The selection of these lattices will be motivated through a brief overview of past theoretical works performed in similar thermodynamics conditions, with different degrees of approximations. Then, the simulation protocol adopted for both DFT-PIMD and CEIMC simulations will be stated and, finally, our results will be presented and discussed.

44

3.1 Crystal structures

Crystal structures are classified according to their space group, i.e. to the set of symmetry operations which leave the crystal lattice unchanged. In three dimensions, 230 space groups exist and they will be referred using the Hermann-Mauguin notation [101]. As will be explained in the following section, the candidate structures for the different solid phases of hydrogen are based on Pickard and Needs’s works [43, 102]. Several different competitive lattices were found in this search for stable structures for high pressure solid hydrogen: most of them are formed by bidimensional layers stacked in various ways.
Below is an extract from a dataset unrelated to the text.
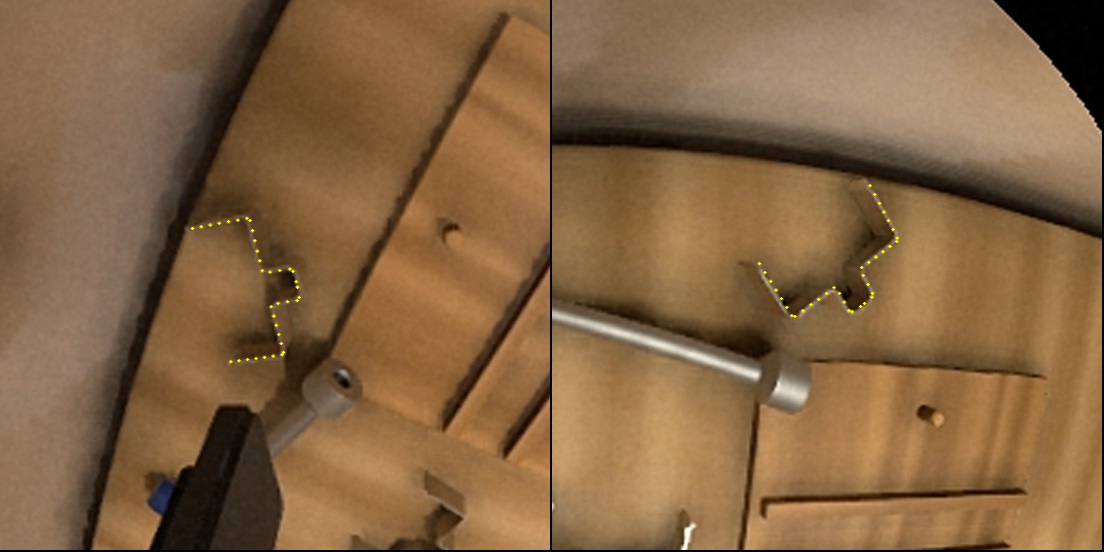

Figure 3.1: The C2c structure, based on the lattice proposed at P=300 GPa in the supplementary material of ref. [102]. Right panel: a 3D view, depicting the four layers stacked in an ABCD fashion. The layers are made of molecules nearly parallel to the respective planes. Left panel: a top view of one layer. The molecular centers form a distorted hexagonal lattice. The primitive

cell contains 24 atoms.

For example, a strong candidate for phase III is the C2c structure, depicted in fig. 3.1: four layers, alternating in an ABCDA fashion. The arrangement of the molecules within the layers (see fig. 3.1) creates a non vanishing electric dipole moment, leading to a relatively strong infrared signal [102], compatible at least qualitatively with experimental results [41]. A structure that is competitive at higher pressures (P>250 GPa) is the Cmca12 lattice (fig. 3.2). In this case the molecular layers are arranged in an ABAB fashion: the molecules are completely parallel to the planes.

Figure 3.2: The Cmca12 structure, based on the lattice proposed at P=300 GPa in the supplementary material of ref. [102]. Right panel: a 3D view, depicting the two layers stacked in an AB fashion. The layers are made of molecules that lie parallel to the respective planes. Left panel: a top view of one layer. The arrangement of the molecular centers is similar to the C2c layers, but in this case the distortion from the hexagonal symmetry is larger. The primitive cell

contains 12 atoms.

Another competitive structure is Cmca4 (fig. 3.3): the symmetry group is the same as Cmca12, but in this case the primitive cell contains 4 atoms. It would be more appropriate to talk about this structure in terms of orthorombic symmetry, since distances among in-plane and out-of-plane molecules are comparable; nevertheless, it is still useful when comparing with the other structures.

Figure 3.3: The Cmca4 structure, based on the lattice proposed at P=300 GPa in the supple-mentary material of ref. [102]. Right panel: a 3D view, depicting the layers stacked in an ABAB fashion.Left panel: a top view of one layer. Given the geometry of the cell, talking about layers is

quite arbitrary. The primitive cell contains 4 atoms.